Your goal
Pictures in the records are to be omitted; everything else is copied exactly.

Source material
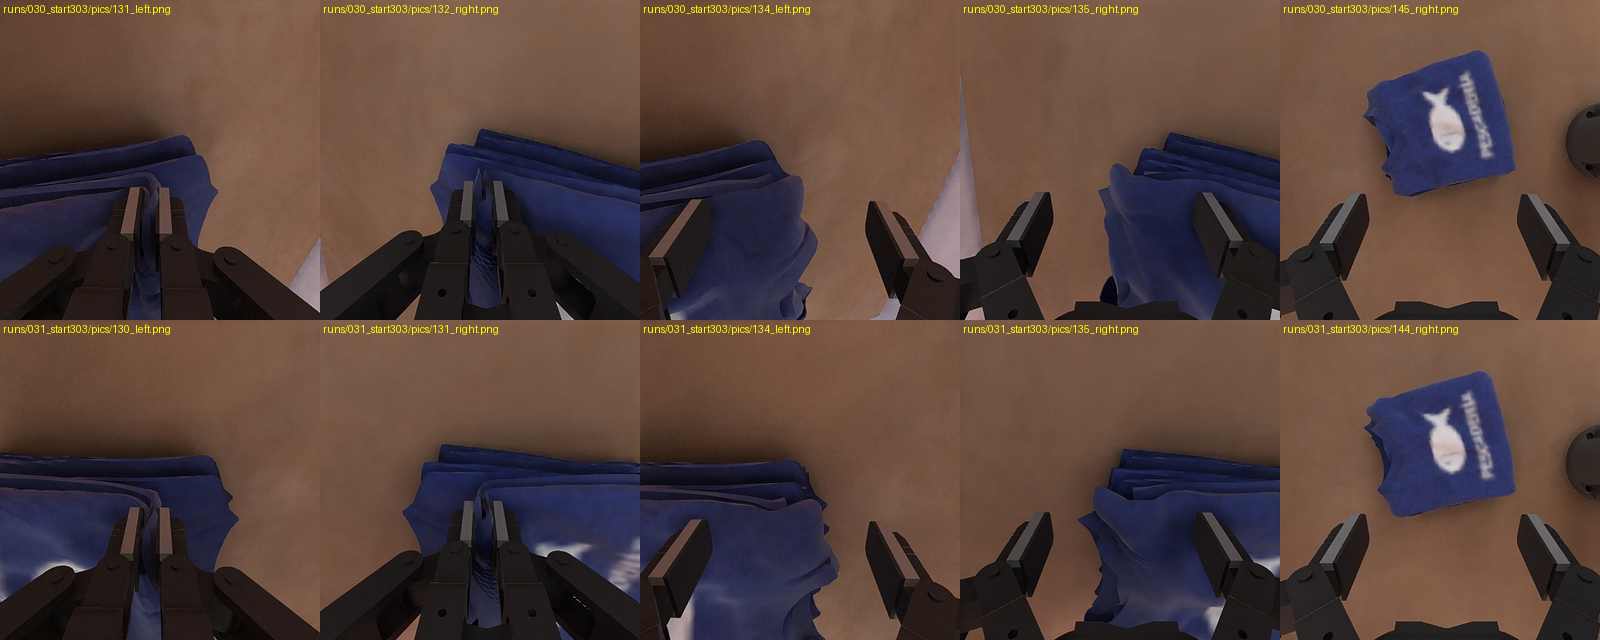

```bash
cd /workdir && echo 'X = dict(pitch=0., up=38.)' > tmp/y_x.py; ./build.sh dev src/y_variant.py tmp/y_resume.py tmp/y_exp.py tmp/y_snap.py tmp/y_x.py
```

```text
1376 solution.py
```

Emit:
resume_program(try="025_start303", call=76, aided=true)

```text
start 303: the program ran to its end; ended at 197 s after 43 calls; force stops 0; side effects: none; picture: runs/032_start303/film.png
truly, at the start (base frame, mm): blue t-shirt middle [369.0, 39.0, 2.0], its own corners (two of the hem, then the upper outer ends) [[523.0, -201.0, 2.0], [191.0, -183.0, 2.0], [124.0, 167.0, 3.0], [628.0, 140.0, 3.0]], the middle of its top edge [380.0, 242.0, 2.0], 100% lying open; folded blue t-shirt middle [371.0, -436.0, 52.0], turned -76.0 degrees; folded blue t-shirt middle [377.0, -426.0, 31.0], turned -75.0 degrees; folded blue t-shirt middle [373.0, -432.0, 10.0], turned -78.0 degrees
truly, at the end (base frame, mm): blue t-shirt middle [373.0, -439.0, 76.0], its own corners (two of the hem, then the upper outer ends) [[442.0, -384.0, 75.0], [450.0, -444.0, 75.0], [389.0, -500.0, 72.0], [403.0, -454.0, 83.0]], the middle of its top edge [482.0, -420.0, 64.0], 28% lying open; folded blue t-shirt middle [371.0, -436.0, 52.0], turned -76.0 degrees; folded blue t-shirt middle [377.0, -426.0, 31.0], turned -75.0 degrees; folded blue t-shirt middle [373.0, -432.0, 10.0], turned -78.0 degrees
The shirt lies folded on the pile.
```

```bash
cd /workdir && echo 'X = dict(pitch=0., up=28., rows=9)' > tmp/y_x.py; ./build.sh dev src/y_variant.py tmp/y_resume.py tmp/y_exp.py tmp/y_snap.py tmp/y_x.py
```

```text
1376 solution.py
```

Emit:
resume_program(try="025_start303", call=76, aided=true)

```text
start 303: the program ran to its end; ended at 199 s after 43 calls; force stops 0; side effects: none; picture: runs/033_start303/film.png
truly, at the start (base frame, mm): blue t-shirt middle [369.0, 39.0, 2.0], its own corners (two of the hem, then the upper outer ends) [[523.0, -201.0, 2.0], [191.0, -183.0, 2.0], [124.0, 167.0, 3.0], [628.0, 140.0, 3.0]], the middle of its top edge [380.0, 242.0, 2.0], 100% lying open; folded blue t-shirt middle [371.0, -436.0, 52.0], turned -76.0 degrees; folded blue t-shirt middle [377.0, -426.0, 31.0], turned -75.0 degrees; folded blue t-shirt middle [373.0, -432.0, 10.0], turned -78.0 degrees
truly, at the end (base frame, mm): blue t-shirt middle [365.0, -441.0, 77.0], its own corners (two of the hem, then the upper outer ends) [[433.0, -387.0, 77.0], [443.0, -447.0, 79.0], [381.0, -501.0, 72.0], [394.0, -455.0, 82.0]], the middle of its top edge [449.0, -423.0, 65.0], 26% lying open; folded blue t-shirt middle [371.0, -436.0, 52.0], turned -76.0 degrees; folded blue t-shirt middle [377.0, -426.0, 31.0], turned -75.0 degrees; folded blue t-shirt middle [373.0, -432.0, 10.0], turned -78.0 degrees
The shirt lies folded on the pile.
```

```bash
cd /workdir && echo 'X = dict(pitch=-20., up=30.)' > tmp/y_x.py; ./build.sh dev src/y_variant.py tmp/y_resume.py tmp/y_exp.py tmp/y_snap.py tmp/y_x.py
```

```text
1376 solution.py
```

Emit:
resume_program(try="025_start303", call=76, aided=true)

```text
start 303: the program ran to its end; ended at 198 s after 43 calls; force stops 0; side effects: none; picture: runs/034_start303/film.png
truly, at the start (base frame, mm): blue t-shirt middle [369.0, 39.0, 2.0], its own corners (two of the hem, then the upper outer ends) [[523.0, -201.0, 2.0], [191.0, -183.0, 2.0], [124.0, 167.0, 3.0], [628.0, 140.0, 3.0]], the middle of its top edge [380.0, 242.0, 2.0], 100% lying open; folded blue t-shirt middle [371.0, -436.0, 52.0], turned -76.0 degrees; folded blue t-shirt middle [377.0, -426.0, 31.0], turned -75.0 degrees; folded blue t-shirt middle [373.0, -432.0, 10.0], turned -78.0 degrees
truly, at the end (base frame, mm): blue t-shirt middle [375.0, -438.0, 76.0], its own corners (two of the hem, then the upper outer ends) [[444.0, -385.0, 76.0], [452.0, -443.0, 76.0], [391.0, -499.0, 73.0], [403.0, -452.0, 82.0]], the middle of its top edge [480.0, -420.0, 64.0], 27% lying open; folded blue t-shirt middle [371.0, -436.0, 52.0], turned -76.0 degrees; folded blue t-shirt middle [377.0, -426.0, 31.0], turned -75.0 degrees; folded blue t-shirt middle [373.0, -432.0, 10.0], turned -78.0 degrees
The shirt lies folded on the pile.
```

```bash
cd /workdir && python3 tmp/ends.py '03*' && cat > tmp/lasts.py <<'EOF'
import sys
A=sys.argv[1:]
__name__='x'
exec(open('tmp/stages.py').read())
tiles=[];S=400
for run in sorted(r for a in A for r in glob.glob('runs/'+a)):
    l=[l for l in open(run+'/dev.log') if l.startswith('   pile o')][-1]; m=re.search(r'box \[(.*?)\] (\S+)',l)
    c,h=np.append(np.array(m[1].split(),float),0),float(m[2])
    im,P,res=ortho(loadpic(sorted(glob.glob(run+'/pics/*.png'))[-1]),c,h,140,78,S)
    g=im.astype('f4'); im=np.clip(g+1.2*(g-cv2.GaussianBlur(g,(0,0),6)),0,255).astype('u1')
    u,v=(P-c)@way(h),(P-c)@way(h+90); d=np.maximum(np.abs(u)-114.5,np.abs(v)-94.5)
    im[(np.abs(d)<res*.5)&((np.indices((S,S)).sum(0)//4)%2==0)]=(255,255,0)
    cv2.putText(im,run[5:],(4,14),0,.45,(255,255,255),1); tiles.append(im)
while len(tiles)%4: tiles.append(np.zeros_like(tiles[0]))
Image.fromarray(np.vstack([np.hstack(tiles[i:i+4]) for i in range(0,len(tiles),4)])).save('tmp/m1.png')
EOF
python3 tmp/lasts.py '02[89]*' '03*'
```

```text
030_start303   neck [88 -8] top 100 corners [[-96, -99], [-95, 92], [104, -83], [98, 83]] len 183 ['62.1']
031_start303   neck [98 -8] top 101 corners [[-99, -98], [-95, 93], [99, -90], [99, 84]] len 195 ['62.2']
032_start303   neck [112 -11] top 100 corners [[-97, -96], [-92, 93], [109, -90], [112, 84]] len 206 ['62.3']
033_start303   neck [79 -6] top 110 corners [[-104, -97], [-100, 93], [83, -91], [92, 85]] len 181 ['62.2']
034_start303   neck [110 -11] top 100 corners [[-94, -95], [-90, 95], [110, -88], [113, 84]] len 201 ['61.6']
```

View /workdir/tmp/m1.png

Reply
```bash
cd /workdir && echo 'X = dict(pitch=0., up=38.)' > tmp/y_x.py; ./build.sh dev src/y_variant.py tmp/y_resume.py tmp/y_exp.py tmp/y_snap.py tmp/y_x.py
```

```text
1376 solution.py
```

Emit:
resume_program(try="025_start303", call=76, aided=true)

```text
start 303: the program ran to its end; ended at 197 s after 43 calls; force stops 0; side effects: none; picture: runs/032_start303/film.png
truly, at the start (base frame, mm): blue t-shirt middle [369.0, 39.0, 2.0], its own corners (two of the hem, then the upper outer ends) [[523.0, -201.0, 2.0], [191.0, -183.0, 2.0], [124.0, 167.0, 3.0], [628.0, 140.0, 3.0]], the middle of its top edge [380.0, 242.0, 2.0], 100% lying open; folded blue t-shirt middle [371.0, -436.0, 52.0], turned -76.0 degrees; folded blue t-shirt middle [377.0, -426.0, 31.0], turned -75.0 degrees; folded blue t-shirt middle [373.0, -432.0, 10.0], turned -78.0 degrees
truly, at the end (base frame, mm): blue t-shirt middle [373.0, -439.0, 76.0], its own corners (two of the hem, then the upper outer ends) [[442.0, -384.0, 75.0], [450.0, -444.0, 75.0], [389.0, -500.0, 72.0], [403.0, -454.0, 83.0]], the middle of its top edge [482.0, -420.0, 64.0], 28% lying open; folded blue t-shirt middle [371.0, -436.0, 52.0], turned -76.0 degrees; folded blue t-shirt middle [377.0, -426.0, 31.0], turned -75.0 degrees; folded blue t-shirt middle [373.0, -432.0, 10.0], turned -78.0 degrees
The shirt lies folded on the pile.
```

```bash
cd /workdir && echo 'X = dict(pitch=0., up=28., rows=9)' > tmp/y_x.py; ./build.sh dev src/y_variant.py tmp/y_resume.py tmp/y_exp.py tmp/y_snap.py tmp/y_x.py
```

```text
1376 solution.py
```

Emit:
resume_program(try="025_start303", call=76, aided=true)

```text
start 303: the program ran to its end; ended at 199 s after 43 calls; force stops 0; side effects: none; picture: runs/033_start303/film.png
truly, at the start (base frame, mm): blue t-shirt middle [369.0, 39.0, 2.0], its own corners (two of the hem, then the upper outer ends) [[523.0, -201.0, 2.0], [191.0, -183.0, 2.0], [124.0, 167.0, 3.0], [628.0, 140.0, 3.0]], the middle of its top edge [380.0, 242.0, 2.0], 100% lying open; folded blue t-shirt middle [371.0, -436.0, 52.0], turned -76.0 degrees; folded blue t-shirt middle [377.0, -426.0, 31.0], turned -75.0 degrees; folded blue t-shirt middle [373.0, -432.0, 10.0], turned -78.0 degrees
truly, at the end (base frame, mm): blue t-shirt middle [365.0, -441.0, 77.0], its own corners (two of the hem, then the upper outer ends) [[433.0, -387.0, 77.0], [443.0, -447.0, 79.0], [381.0, -501.0, 72.0], [394.0, -455.0, 82.0]], the middle of its top edge [449.0, -423.0, 65.0], 26% lying open; folded blue t-shirt middle [371.0, -436.0, 52.0], turned -76.0 degrees; folded blue t-shirt middle [377.0, -426.0, 31.0], turned -75.0 degrees; folded blue t-shirt middle [373.0, -432.0, 10.0], turned -78.0 degrees
The shirt lies folded on the pile.
```

```bash
cd /workdir && echo 'X = dict(pitch=-20., up=30.)' > tmp/y_x.py; ./build.sh dev src/y_variant.py tmp/y_resume.py tmp/y_exp.py tmp/y_snap.py tmp/y_x.py
```

```text
1376 solution.py
```

Emit:
resume_program(try="025_start303", call=76, aided=true)

```text
start 303: the program ran to its end; ended at 198 s after 43 calls; force stops 0; side effects: none; picture: runs/034_start303/film.png
truly, at the start (base frame, mm): blue t-shirt middle [369.0, 39.0, 2.0], its own corners (two of the hem, then the upper outer ends) [[523.0, -201.0, 2.0], [191.0, -183.0, 2.0], [124.0, 167.0, 3.0], [628.0, 140.0, 3.0]], the middle of its top edge [380.0, 242.0, 2.0], 100% lying open; folded blue t-shirt middle [371.0, -436.0, 52.0], turned -76.0 degrees; folded blue t-shirt middle [377.0, -426.0, 31.0], turned -75.0 degrees; folded blue t-shirt middle [373.0, -432.0, 10.0], turned -78.0 degrees
truly, at the end (base frame, mm): blue t-shirt middle [375.0, -438.0, 76.0], its own corners (two of the hem, then the upper outer ends) [[444.0, -385.0, 76.0], [452.0, -443.0, 76.0], [391.0, -499.0, 73.0], [403.0, -452.0, 82.0]], the middle of its top edge [480.0, -420.0, 64.0], 27% lying open; folded blue t-shirt middle [371.0, -436.0, 52.0], turned -76.0 degrees; folded blue t-shirt middle [377.0, -426.0, 31.0], turned -75.0 degrees; folded blue t-shirt middle [373.0, -432.0, 10.0], turned -78.0 degrees
The shirt lies folded on the pile.
```

```bash
cd /workdir && python3 tmp/ends.py '03*' && cat > tmp/lasts.py <<'EOF'
import sys
A=sys.argv[1:]
__name__='x'
exec(open('tmp/stages.py').read())
tiles=[];S=400
for run in sorted(r for a in A for r in glob.glob('runs/'+a)):
    l=[l for l in open(run+'/dev.log') if l.startswith('   pile o')][-1]; m=re.search(r'box \[(.*?)\] (\S+)',l)
    c,h=np.append(np.array(m[1].split(),float),0),float(m[2])
    im,P,res=ortho(loadpic(sorted(glob.glob(run+'/pics/*.png'))[-1]),c,h,140,78,S)
    g=im.astype('f4'); im=np.clip(g+1.2*(g-cv2.GaussianBlur(g,(0,0),6)),0,255).astype('u1')
    u,v=(P-c)@way(h),(P-c)@way(h+90); d=np.maximum(np.abs(u)-114.5,np.abs(v)-94.5)
    im[(np.abs(d)<res*.5)&((np.indices((S,S)).sum(0)//4)%2==0)]=(255,255,0)
    cv2.putText(im,run[5:],(4,14),0,.45,(255,255,255),1); tiles.append(im)
while len(tiles)%4: tiles.append(np.zeros_like(tiles[0]))
Image.fromarray(np.vstack([np.hstack(tiles[i:i+4]) for i in range(0,len(tiles),4)])).save('tmp/m1.png')
EOF
python3 tmp/lasts.py '02[89]*' '03*'
```

```text
030_start303   neck [88 -8] top 100 corners [[-96, -99], [-95, 92], [104, -83], [98, 83]] len 183 ['62.1']
031_start303   neck [98 -8] top 101 corners [[-99, -98], [-95, 93], [99, -90], [99, 84]] len 195 ['62.2']
032_start303   neck [112 -11] top 100 corners [[-97, -96], [-92, 93], [109, -90], [112, 84]] len 206 ['62.3']
033_start303   neck [79 -6] top 110 corners [[-104, -97], [-100, 93], [83, -91], [92, 85]] len 181 ['62.2']
034_start303   neck [110 -11] top 100 corners [[-94, -95], [-90, 95], [110, -88], [113, 84]] len 201 ['61.6']
```

View /workdir/tmp/m1.png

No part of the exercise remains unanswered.